Endoskopie heute 2012; 25 - R208
DOI: 10.1055/s-0032-1308755

Wissensbasierte Cytometry and imaging of tumour spheroids

R Wittig 1, V Richter 2, S Wittig-Blaich 3, P Weber 2, WSL Strauss 1, T Bruns 2, TP Dick 4, H Schneckenburger 1, 2
  • 1Institut für Lasertechnologien in der Medizin und Messtechnik an der Universität Ulm, Ulm
  • 2Hochschule Aalen, Institut für Angewandte Forschung, Aalen
  • 3Deutsches Krebsforschungszentrum (DKFZ) und Nationales Centrum für Tumorerkrankungen (NCT), AG Krebsgenomforschung, Heidelberg
  • 4Deutsches Krebsforschungszentrum (DKFZ), ZMBH Allianz, Abt. Redoxregulation, Heidelberg

Objective: In the past, the majority of antitumour compound screening approaches had been performed in two-dimensional cell cultures. Although easy to establish and standardize, this culture method provides results of limited significance, as cells are surrounded by an artificial microenvironment, are not exposed to oxygenation gradients, and lack cell-cell contacts. Such conditions directly affect the resistance to various anticancer drugs.
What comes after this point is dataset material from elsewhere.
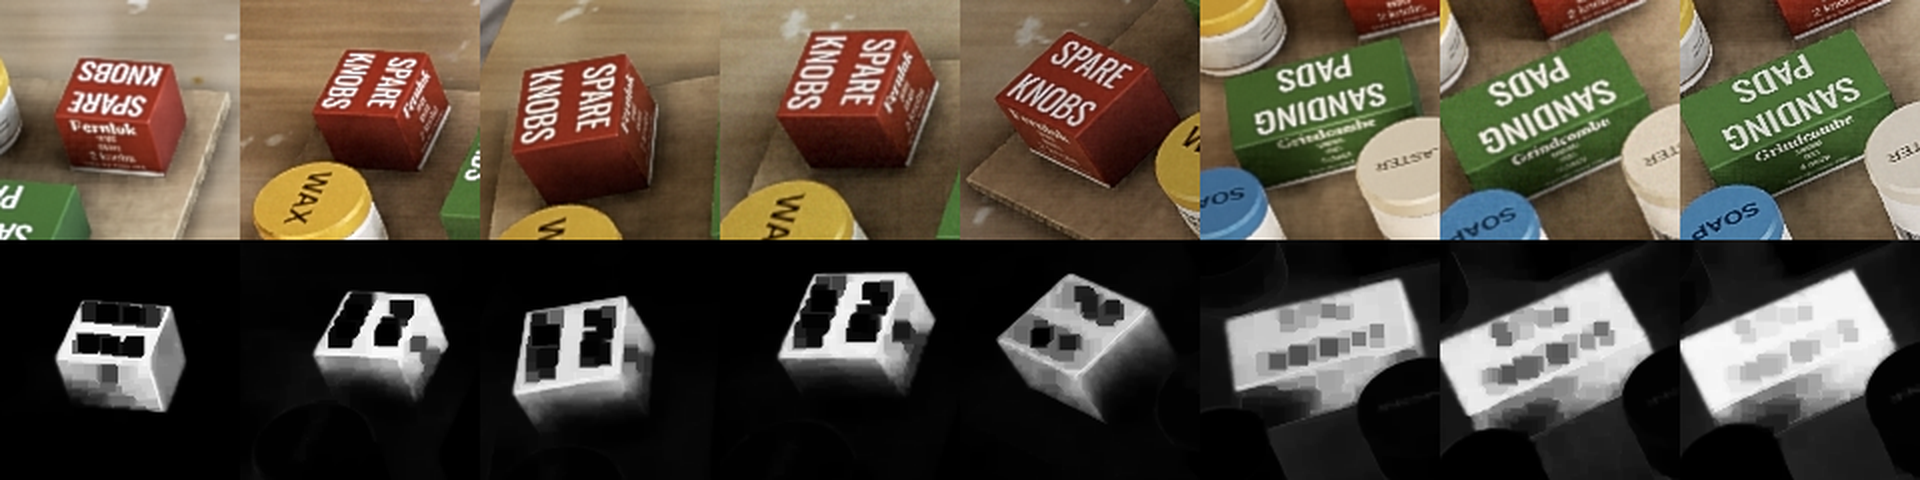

Three-dimensional (3D) cell cultures maintain relevant biochemical and morphological properties of cancer cells and therefore more closely resemble the in vivo situation in avascularized tumour nodules. We aimed at the realization of an anticancer drug evaluation concept which employs imaging of reporter gene activity in transfected tumor cells growing in three dimensions.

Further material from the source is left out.